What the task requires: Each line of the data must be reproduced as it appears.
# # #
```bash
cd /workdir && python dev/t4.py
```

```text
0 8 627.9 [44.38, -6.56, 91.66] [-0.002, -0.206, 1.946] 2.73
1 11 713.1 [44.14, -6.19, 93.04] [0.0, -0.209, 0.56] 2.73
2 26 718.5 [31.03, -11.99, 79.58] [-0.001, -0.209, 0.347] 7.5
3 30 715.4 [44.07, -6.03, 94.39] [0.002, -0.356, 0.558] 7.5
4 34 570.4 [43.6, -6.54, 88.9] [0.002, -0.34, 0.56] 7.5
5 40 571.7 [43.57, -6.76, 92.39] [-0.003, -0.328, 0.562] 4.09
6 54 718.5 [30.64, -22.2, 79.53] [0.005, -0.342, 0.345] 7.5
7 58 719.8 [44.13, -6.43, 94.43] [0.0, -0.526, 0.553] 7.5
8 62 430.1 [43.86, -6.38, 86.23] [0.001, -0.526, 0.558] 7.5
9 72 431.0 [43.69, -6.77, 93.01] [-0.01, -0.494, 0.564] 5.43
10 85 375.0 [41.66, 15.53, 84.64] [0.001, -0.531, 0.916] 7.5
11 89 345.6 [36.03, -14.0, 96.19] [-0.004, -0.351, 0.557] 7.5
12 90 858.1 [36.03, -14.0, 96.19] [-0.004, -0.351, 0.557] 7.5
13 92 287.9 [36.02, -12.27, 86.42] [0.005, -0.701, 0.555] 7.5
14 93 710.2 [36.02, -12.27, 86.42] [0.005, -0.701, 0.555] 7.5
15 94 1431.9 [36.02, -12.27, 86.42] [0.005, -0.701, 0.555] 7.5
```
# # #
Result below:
```bash
cd /workdir && python dev/t4.py
```

```text
0 8 627.9 [44.38, -6.56, 91.66] [-0.002, -0.206, 1.946] 2.73
1 11 713.1 [44.14, -6.19, 93.04] [0.0, -0.209, 0.56] 2.73
2 26 718.5 [31.03, -11.99, 79.58] [-0.001, -0.209, 0.347] 7.5
3 30 715.4 [44.07, -6.03, 94.39] [0.002, -0.356, 0.558] 7.5
4 34 570.4 [43.6, -6.54, 88.9] [0.002, -0.34, 0.56] 7.5
5 40 571.7 [43.57, -6.76, 92.39] [-0.003, -0.328, 0.562] 4.09
6 54 718.5 [30.64, -22.2, 79.53] [0.005, -0.342, 0.345] 7.5
7 58 719.8 [44.13, -6.43, 94.43] [0.0, -0.526, 0.553] 7.5
8 62 430.1 [43.86, -6.38, 86.23] [0.001, -0.526, 0.558] 7.5
9 72 431.0 [43.69, -6.77, 93.01] [-0.01, -0.494, 0.564] 5.43
10 85 375.0 [41.66, 15.53, 84.64] [0.001, -0.531, 0.916] 7.5
11 89 345.6 [36.03, -14.0, 96.19] [-0.004, -0.351, 0.557] 7.5
12 90 858.1 [36.03, -14.0, 96.19] [-0.004, -0.351, 0.557] 7.5
13 92 287.9 [36.02, -12.27, 86.42] [0.005, -0.701, 0.555] 7.5
14 93 710.2 [36.02, -12.27, 86.42] [0.005, -0.701, 0.555] 7.5
15 94 1431.9 [36.02, -12.27, 86.42] [0.005, -0.701, 0.555] 7.5
```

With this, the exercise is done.